3. Griewank KG, Westekemper H, Murali R, et al. Conjunctival melanomas harbor BRAF and NRAS mutations. Invest Ophthalmol Vis Sci. 2013;54(2):1363–9.
4. Sabazade S, Herrspiegel C, Gill V, Stålhammar G. No differences in the long-term prognosis of iris and choroidal melanomas when adjusting for tumor thickness and diameter. BMC Cancer. 2021 Nov 24;21(1):1270. 
5. Damato B, Taktak AFG, Heimann H. The MOLES system for planning management of melanocytic choroidal tumours: is it safe? Br J Ophthalmol. 2019;103(10):1490–5
6. Collaborative Ocular Melanoma Study Group. The COMS randomized trial of iodine 125 brachytherapy. Arch Ophthalmol. 2001;119(7):969–82.
7. Jager MJ, Shields CL, Cebulla CM, et al. Uveal melanoma. Nat Rev Dis Primers. 2020;6(1):24.
8. Hassel JC, Piperno-Neumann S, Rutkowski P, Baurain JF, Schlaak M, Butler MO, Sullivan RJ, Dummer R, Kirkwood JM, Orloff M, et al. Three-year overall survival with tebentafusp in metastatic uveal melanoma. N Engl J Med. 2023;389(24):2256–2266.
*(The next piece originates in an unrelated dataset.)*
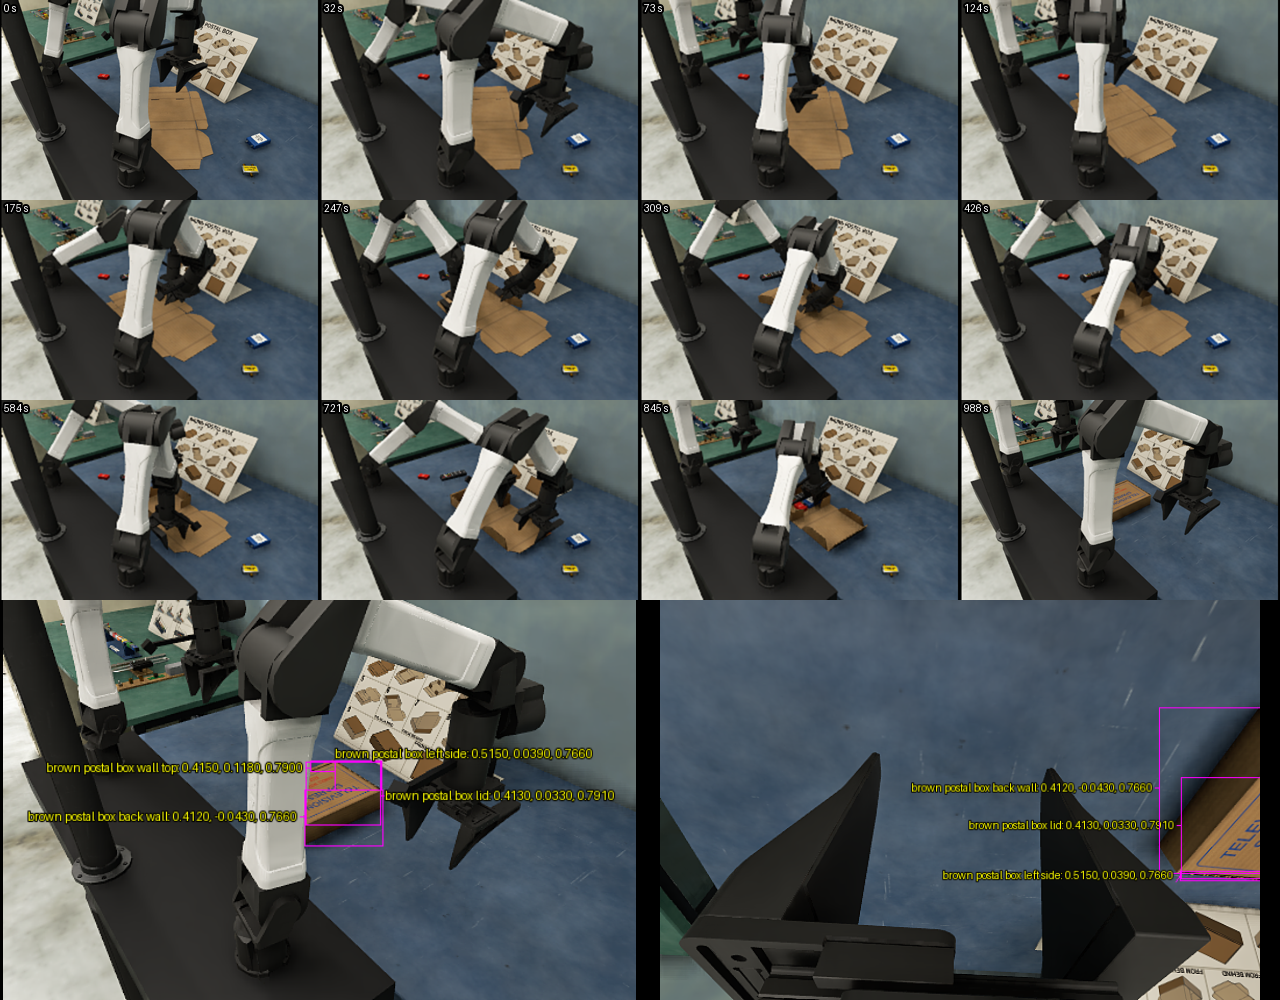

9. Carvajal RD, Piperno-Neumann S, Kapiteijn E, et al. Darovasertib in combination with crizotinib in metastatic uveal melanoma: early clinical results. J Clin Oncol. 2023;41(15_suppl):9506.

Dr Riyaz Bhikoo is a New Zealand-trained ophthalmologist with subspecialty expertise in vitreoretinal surgery, medical retina, ocular oncology, and cataract surgery. He practises at Auckland Eye and Greenlane Clinical Centre. He completed advanced fellowships in Australia, Canada, and the US and now leads the plaque brachytherapy service for ocular melanoma in New Zealand, while remaining actively involved in clinical research and collaborative care.